Tells Us About Your Latest Trip!

Author
Blue Ruin 1: Two Amigos 1
Aaron_M
3/05/2011
11:32:28 AM
Blue Ruin 1: Two Amigos 1

OK, François, the good news: we didn't take your half ropes this time (other than last year's adventure with Shaz @ 'Mild Peril TR. The bad news: there isn’t any! Except that the pitches are probably a bit harder now that some rocks have come off.

So, while Mr French Canadian/Australian is having a fun time with Maya, friends and family in France, I thought, after Dave's inspirational SMS on the way to Arapiles, that it would be a good day to try the 'second half' of 'Blue Ruin' (btw Mike, why the name?). It was too easy to convince Alex, who is still in wedding/ honeymoon mode. He probably would agree to climb K2 in the state that he is. :-)

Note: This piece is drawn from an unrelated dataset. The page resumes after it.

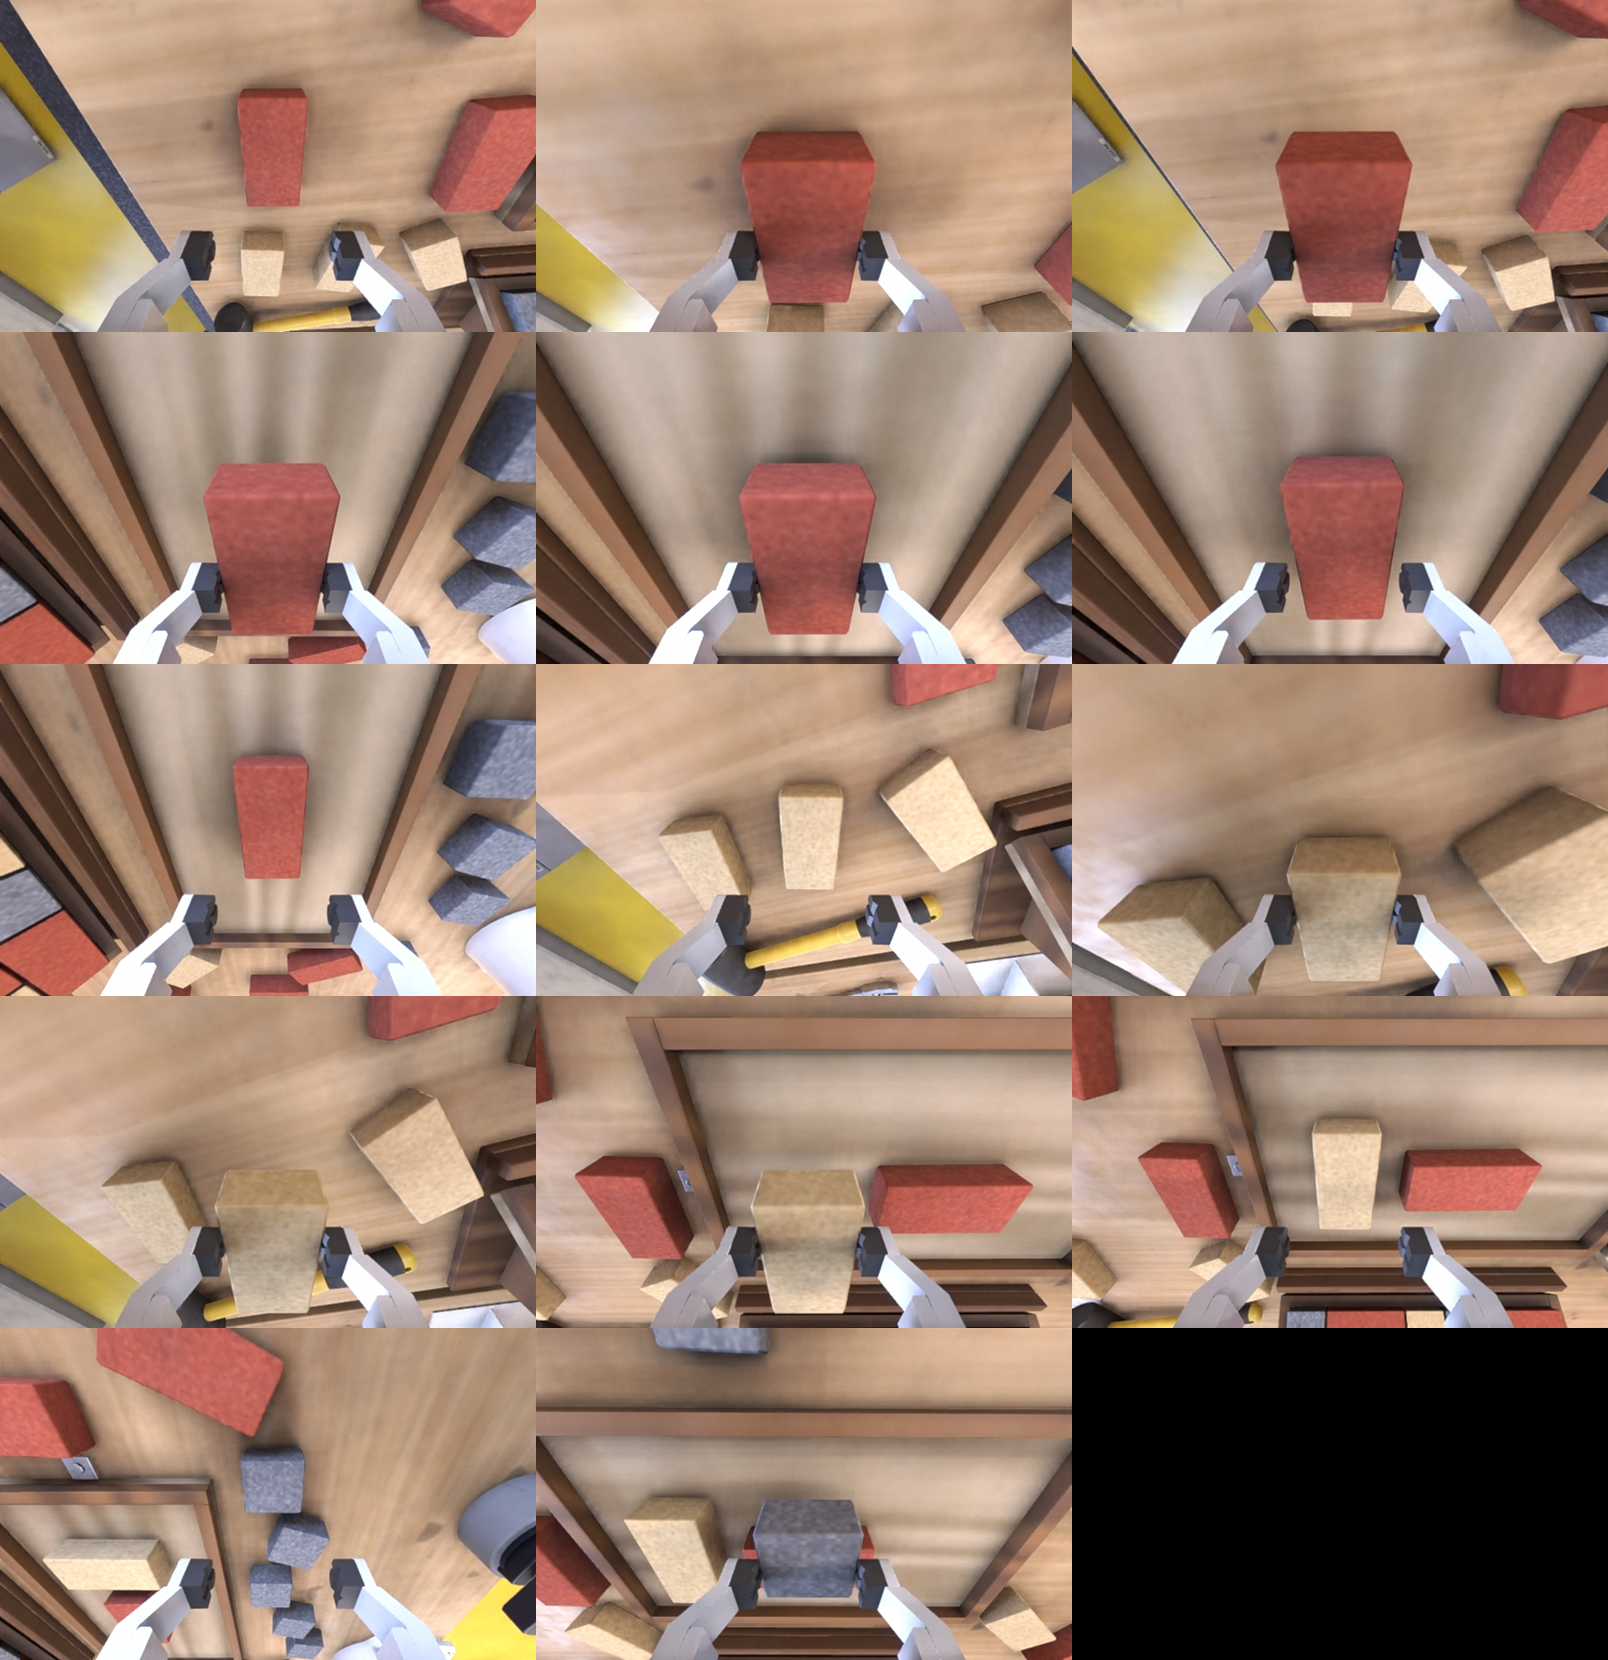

Gesagt, getan, we found ourselves in the car on the way to Pierces Pass. During the drive we saw at least 6 police cars/ -men, measuring the speed - it's Easter and double demerit and cash-in time for NSW! For those who didn't read the last TR (Blue Ruin TR) the back then three amigos got our butts kicked on the first three pitches of 'Blue Ruin', so much so that we had to bail out at the half way ledge, promising to come back and do the second half another time.

Perfect conditions - 17 degrees, a bit windy and mostly sunny - yeah! We had a visitor on the half way ledge: a dog, which belonged to a team of two climbers and a photographer, who were shooting at Critical Mass. Interestingly, he seemed to move so elegantly and fast along the ledge!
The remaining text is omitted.